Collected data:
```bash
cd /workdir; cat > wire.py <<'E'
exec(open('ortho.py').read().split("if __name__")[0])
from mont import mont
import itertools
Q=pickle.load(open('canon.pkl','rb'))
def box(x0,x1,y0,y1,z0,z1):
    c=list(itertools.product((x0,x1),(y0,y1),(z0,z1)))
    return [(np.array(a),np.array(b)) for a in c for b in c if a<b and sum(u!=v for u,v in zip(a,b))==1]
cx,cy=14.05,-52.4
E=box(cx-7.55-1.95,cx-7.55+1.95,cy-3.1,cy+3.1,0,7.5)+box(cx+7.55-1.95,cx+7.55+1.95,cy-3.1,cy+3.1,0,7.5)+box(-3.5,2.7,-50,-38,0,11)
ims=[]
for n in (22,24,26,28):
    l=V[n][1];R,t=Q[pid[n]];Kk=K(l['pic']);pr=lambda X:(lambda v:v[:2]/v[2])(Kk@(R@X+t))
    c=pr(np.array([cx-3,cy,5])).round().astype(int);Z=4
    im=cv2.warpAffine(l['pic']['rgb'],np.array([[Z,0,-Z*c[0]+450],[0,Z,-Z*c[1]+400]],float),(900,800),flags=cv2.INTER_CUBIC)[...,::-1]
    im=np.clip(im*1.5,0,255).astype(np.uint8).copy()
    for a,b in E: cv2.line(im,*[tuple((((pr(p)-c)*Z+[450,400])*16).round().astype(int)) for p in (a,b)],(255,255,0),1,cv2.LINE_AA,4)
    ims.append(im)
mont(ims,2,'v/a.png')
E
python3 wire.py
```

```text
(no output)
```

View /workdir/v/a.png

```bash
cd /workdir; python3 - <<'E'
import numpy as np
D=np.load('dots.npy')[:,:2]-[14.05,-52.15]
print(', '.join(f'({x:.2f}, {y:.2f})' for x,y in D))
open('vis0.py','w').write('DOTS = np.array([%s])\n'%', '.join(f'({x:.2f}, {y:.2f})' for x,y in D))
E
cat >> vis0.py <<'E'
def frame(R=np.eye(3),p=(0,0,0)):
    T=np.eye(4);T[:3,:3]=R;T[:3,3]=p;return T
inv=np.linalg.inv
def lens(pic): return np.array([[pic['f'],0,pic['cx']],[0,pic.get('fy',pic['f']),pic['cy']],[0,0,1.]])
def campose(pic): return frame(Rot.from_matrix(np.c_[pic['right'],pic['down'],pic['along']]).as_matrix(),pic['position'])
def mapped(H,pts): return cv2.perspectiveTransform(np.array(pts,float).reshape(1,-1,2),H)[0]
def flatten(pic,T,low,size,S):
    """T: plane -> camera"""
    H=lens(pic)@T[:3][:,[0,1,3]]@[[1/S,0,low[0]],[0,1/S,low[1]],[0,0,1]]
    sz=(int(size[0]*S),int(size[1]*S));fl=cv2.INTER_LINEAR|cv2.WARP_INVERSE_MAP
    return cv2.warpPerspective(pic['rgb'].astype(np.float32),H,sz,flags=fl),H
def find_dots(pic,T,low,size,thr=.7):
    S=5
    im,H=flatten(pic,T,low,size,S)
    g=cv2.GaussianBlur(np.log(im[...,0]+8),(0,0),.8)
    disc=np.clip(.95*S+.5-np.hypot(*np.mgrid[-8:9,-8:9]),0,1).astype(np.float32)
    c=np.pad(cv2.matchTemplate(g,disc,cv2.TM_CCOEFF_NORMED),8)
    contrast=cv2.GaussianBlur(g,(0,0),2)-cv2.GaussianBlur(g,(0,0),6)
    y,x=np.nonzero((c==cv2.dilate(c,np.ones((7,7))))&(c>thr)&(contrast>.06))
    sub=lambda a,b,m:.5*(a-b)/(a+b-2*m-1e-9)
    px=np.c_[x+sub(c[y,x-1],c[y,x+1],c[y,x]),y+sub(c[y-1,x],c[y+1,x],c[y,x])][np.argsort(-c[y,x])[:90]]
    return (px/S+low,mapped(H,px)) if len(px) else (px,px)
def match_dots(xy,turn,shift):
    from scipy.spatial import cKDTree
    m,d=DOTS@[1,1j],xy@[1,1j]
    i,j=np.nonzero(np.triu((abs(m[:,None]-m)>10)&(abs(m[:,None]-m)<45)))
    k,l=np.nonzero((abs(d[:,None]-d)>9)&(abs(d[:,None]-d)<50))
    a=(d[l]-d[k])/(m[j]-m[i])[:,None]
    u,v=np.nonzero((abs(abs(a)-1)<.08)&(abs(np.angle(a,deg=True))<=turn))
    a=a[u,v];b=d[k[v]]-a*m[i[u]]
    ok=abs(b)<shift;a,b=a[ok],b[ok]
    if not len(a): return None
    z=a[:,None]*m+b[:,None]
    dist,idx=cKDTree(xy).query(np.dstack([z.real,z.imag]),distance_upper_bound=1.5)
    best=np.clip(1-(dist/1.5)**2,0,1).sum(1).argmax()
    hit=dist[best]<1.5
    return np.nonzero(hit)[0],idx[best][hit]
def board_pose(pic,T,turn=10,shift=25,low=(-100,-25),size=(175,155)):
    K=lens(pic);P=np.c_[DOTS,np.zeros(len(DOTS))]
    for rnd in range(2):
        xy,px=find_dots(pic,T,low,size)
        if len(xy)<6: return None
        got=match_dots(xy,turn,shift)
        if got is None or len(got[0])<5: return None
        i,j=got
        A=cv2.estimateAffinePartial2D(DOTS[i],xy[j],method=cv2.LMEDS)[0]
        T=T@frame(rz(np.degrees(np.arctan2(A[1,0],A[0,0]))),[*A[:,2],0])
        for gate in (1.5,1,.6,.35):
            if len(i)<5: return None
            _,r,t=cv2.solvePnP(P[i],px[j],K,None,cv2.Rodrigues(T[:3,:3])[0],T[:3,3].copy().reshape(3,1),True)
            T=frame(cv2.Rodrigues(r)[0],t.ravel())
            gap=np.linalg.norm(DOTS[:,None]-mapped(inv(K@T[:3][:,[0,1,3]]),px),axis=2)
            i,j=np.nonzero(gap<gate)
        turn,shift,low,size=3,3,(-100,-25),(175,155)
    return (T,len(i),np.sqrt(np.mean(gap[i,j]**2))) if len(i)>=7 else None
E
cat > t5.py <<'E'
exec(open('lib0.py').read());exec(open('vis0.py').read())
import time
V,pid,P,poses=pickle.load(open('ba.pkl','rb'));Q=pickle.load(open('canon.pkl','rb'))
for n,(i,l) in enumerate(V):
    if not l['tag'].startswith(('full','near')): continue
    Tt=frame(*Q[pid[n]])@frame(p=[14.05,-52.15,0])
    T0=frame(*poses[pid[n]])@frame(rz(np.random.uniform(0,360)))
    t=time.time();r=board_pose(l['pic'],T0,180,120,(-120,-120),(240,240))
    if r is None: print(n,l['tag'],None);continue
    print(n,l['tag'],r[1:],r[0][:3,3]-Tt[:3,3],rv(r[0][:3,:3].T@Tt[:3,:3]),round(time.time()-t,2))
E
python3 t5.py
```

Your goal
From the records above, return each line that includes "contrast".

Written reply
    contrast=cv2.GaussianBlur(g,(0,0),2)-cv2.GaussianBlur(g,(0,0),6)
    y,x=np.nonzero((c==cv2.dilate(c,np.ones((7,7))))&(c>thr)&(contrast>.06))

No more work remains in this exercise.